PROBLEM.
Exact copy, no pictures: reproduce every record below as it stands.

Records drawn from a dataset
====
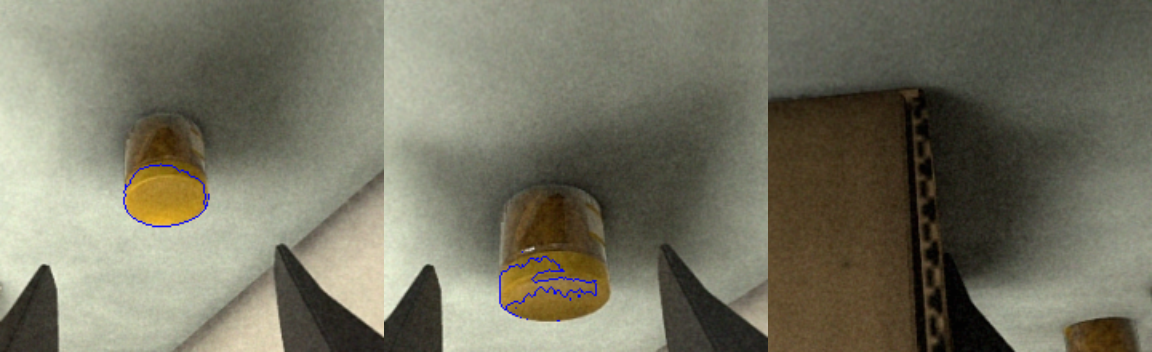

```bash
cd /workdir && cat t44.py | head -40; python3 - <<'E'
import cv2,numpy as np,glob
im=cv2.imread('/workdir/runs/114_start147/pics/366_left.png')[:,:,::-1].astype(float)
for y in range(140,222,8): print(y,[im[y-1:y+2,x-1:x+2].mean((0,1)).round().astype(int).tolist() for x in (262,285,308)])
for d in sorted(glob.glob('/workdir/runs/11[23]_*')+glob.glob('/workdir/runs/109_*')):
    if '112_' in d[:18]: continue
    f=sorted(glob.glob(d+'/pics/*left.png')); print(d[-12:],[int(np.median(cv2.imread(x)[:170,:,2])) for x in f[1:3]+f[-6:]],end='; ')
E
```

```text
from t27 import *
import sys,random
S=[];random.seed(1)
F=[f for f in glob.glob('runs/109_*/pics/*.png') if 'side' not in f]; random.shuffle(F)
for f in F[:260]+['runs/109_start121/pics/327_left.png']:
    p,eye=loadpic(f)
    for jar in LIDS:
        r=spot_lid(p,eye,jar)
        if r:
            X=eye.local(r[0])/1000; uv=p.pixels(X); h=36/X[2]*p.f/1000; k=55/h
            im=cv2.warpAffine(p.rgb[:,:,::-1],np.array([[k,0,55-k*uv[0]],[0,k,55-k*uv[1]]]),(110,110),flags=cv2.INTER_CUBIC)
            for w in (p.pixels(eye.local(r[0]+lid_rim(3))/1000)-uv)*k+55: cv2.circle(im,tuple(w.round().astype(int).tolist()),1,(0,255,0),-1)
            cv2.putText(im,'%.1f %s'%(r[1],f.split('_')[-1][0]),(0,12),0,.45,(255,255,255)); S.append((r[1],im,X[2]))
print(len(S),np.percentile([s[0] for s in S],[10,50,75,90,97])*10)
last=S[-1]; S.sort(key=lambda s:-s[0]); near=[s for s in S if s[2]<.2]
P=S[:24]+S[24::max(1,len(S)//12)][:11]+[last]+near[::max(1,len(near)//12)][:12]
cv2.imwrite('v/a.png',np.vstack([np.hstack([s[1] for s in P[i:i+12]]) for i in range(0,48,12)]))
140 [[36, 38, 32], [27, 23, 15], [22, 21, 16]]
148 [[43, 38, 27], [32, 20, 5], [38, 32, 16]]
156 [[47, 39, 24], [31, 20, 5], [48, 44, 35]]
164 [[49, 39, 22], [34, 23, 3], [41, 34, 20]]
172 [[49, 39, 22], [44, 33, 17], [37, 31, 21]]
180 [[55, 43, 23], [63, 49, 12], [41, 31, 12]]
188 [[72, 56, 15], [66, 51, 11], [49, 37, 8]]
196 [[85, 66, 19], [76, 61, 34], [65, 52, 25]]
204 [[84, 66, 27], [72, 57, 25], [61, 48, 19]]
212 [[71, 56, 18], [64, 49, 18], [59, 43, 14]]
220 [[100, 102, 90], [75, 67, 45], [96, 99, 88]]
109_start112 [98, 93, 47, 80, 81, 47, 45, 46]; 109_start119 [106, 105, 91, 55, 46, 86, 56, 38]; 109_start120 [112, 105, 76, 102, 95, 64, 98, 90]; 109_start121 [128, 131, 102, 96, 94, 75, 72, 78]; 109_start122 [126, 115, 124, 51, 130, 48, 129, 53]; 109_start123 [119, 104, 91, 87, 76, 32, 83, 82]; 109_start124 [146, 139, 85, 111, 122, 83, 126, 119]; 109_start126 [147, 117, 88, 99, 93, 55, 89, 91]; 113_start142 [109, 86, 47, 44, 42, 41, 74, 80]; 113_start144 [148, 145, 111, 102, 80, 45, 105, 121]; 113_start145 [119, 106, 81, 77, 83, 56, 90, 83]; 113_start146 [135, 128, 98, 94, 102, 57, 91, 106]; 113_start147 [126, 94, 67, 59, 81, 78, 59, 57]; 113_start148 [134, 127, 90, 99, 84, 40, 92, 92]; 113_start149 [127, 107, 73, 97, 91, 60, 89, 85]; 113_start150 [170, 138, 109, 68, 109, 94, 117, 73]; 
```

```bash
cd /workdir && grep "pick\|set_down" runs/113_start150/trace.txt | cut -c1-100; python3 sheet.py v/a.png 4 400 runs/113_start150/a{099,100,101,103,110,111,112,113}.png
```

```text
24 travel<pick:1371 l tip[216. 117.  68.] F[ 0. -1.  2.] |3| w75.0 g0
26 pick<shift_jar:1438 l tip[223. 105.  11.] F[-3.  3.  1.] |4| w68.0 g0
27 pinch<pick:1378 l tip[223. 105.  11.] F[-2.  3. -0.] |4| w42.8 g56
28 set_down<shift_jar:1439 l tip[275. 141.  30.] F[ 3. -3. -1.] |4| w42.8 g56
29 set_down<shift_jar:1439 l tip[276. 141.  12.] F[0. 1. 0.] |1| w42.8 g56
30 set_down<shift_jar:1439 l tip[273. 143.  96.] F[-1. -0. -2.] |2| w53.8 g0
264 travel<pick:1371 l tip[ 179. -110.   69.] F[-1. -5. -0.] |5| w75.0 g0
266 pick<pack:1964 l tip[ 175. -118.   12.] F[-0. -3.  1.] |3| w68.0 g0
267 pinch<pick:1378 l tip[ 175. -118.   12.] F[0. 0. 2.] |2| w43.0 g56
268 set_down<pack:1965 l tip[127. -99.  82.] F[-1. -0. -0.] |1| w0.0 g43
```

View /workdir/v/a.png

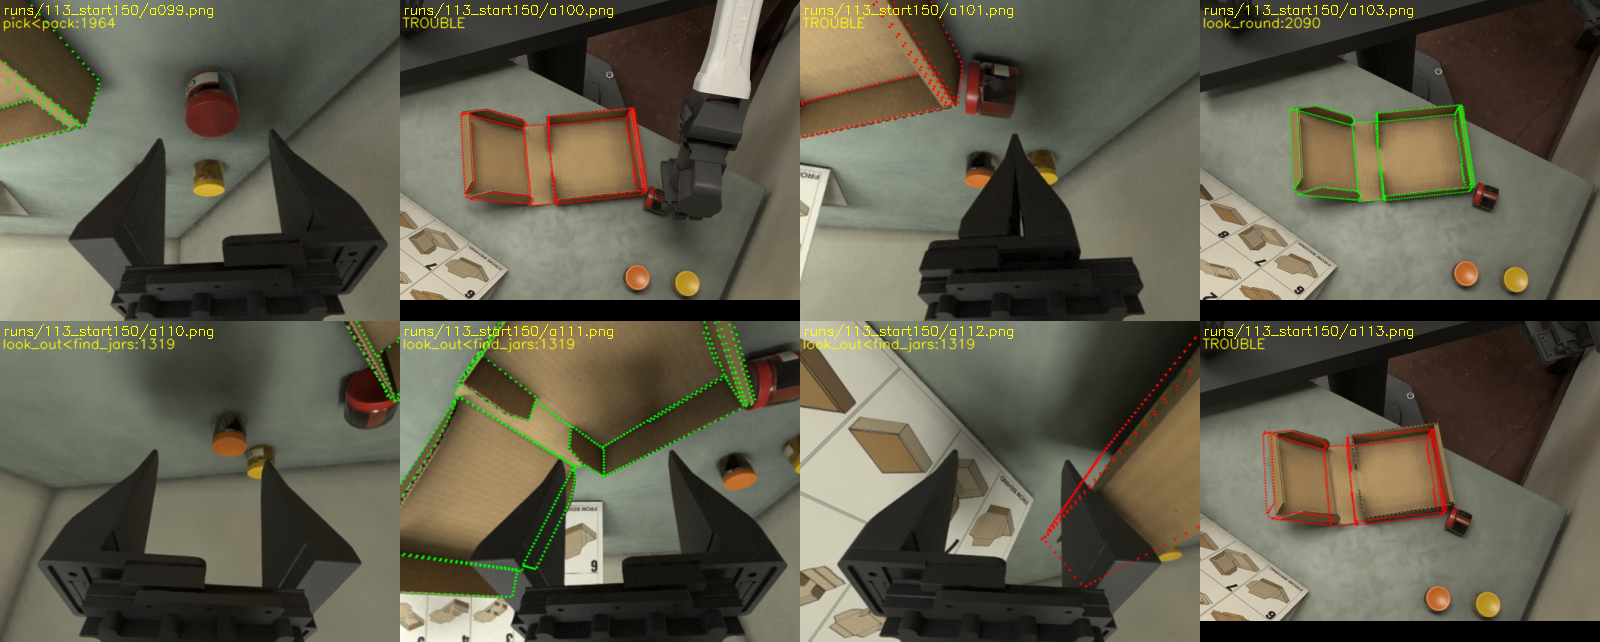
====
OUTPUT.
```bash
cd /workdir && cat t44.py | head -40; python3 - <<'E'
import cv2,numpy as np,glob
im=cv2.imread('/workdir/runs/114_start147/pics/366_left.png')[:,:,::-1].astype(float)
for y in range(140,222,8): print(y,[im[y-1:y+2,x-1:x+2].mean((0,1)).round().astype(int).tolist() for x in (262,285,308)])
for d in sorted(glob.glob('/workdir/runs/11[23]_*')+glob.glob('/workdir/runs/109_*')):
    if '112_' in d[:18]: continue
    f=sorted(glob.glob(d+'/pics/*left.png')); print(d[-12:],[int(np.median(cv2.imread(x)[:170,:,2])) for x in f[1:3]+f[-6:]],end='; ')
E
```

```text
from t27 import *
import sys,random
S=[];random.seed(1)
F=[f for f in glob.glob('runs/109_*/pics/*.png') if 'side' not in f]; random.shuffle(F)
for f in F[:260]+['runs/109_start121/pics/327_left.png']:
    p,eye=loadpic(f)
    for jar in LIDS:
        r=spot_lid(p,eye,jar)
        if r:
            X=eye.local(r[0])/1000; uv=p.pixels(X); h=36/X[2]*p.f/1000; k=55/h
            im=cv2.warpAffine(p.rgb[:,:,::-1],np.array([[k,0,55-k*uv[0]],[0,k,55-k*uv[1]]]),(110,110),flags=cv2.INTER_CUBIC)
            for w in (p.pixels(eye.local(r[0]+lid_rim(3))/1000)-uv)*k+55: cv2.circle(im,tuple(w.round().astype(int).tolist()),1,(0,255,0),-1)
            cv2.putText(im,'%.1f %s'%(r[1],f.split('_')[-1][0]),(0,12),0,.45,(255,255,255)); S.append((r[1],im,X[2]))
print(len(S),np.percentile([s[0] for s in S],[10,50,75,90,97])*10)
last=S[-1]; S.sort(key=lambda s:-s[0]); near=[s for s in S if s[2]<.2]
P=S[:24]+S[24::max(1,len(S)//12)][:11]+[last]+near[::max(1,len(near)//12)][:12]
cv2.imwrite('v/a.png',np.vstack([np.hstack([s[1] for s in P[i:i+12]]) for i in range(0,48,12)]))
140 [[36, 38, 32], [27, 23, 15], [22, 21, 16]]
148 [[43, 38, 27], [32, 20, 5], [38, 32, 16]]
156 [[47, 39, 24], [31, 20, 5], [48, 44, 35]]
164 [[49, 39, 22], [34, 23, 3], [41, 34, 20]]
172 [[49, 39, 22], [44, 33, 17], [37, 31, 21]]
180 [[55, 43, 23], [63, 49, 12], [41, 31, 12]]
188 [[72, 56, 15], [66, 51, 11], [49, 37, 8]]
196 [[85, 66, 19], [76, 61, 34], [65, 52, 25]]
204 [[84, 66, 27], [72, 57, 25], [61, 48, 19]]
212 [[71, 56, 18], [64, 49, 18], [59, 43, 14]]
220 [[100, 102, 90], [75, 67, 45], [96, 99, 88]]
109_start112 [98, 93, 47, 80, 81, 47, 45, 46]; 109_start119 [106, 105, 91, 55, 46, 86, 56, 38]; 109_start120 [112, 105, 76, 102, 95, 64, 98, 90]; 109_start121 [128, 131, 102, 96, 94, 75, 72, 78]; 109_start122 [126, 115, 124, 51, 130, 48, 129, 53]; 109_start123 [119, 104, 91, 87, 76, 32, 83, 82]; 109_start124 [146, 139, 85, 111, 122, 83, 126, 119]; 109_start126 [147, 117, 88, 99, 93, 55, 89, 91]; 113_start142 [109, 86, 47, 44, 42, 41, 74, 80]; 113_start144 [148, 145, 111, 102, 80, 45, 105, 121]; 113_start145 [119, 106, 81, 77, 83, 56, 90, 83]; 113_start146 [135, 128, 98, 94, 102, 57, 91, 106]; 113_start147 [126, 94, 67, 59, 81, 78, 59, 57]; 113_start148 [134, 127, 90, 99, 84, 40, 92, 92]; 113_start149 [127, 107, 73, 97, 91, 60, 89, 85]; 113_start150 [170, 138, 109, 68, 109, 94, 117, 73]; 
```

```bash
cd /workdir && grep "pick\|set_down" runs/113_start150/trace.txt | cut -c1-100; python3 sheet.py v/a.png 4 400 runs/113_start150/a{099,100,101,103,110,111,112,113}.png
```

```text
24 travel<pick:1371 l tip[216. 117.  68.] F[ 0. -1.  2.] |3| w75.0 g0
26 pick<shift_jar:1438 l tip[223. 105.  11.] F[-3.  3.  1.] |4| w68.0 g0
27 pinch<pick:1378 l tip[223. 105.  11.] F[-2.  3. -0.] |4| w42.8 g56
28 set_down<shift_jar:1439 l tip[275. 141.  30.] F[ 3. -3. -1.] |4| w42.8 g56
29 set_down<shift_jar:1439 l tip[276. 141.  12.] F[0. 1. 0.] |1| w42.8 g56
30 set_down<shift_jar:1439 l tip[273. 143.  96.] F[-1. -0. -2.] |2| w53.8 g0
264 travel<pick:1371 l tip[ 179. -110.   69.] F[-1. -5. -0.] |5| w75.0 g0
266 pick<pack:1964 l tip[ 175. -118.   12.] F[-0. -3.  1.] |3| w68.0 g0
267 pinch<pick:1378 l tip[ 175. -118.   12.] F[0. 0. 2.] |2| w43.0 g56
268 set_down<pack:1965 l tip[127. -99.  82.] F[-1. -0. -0.] |1| w0.0 g43
```

View /workdir/v/a.png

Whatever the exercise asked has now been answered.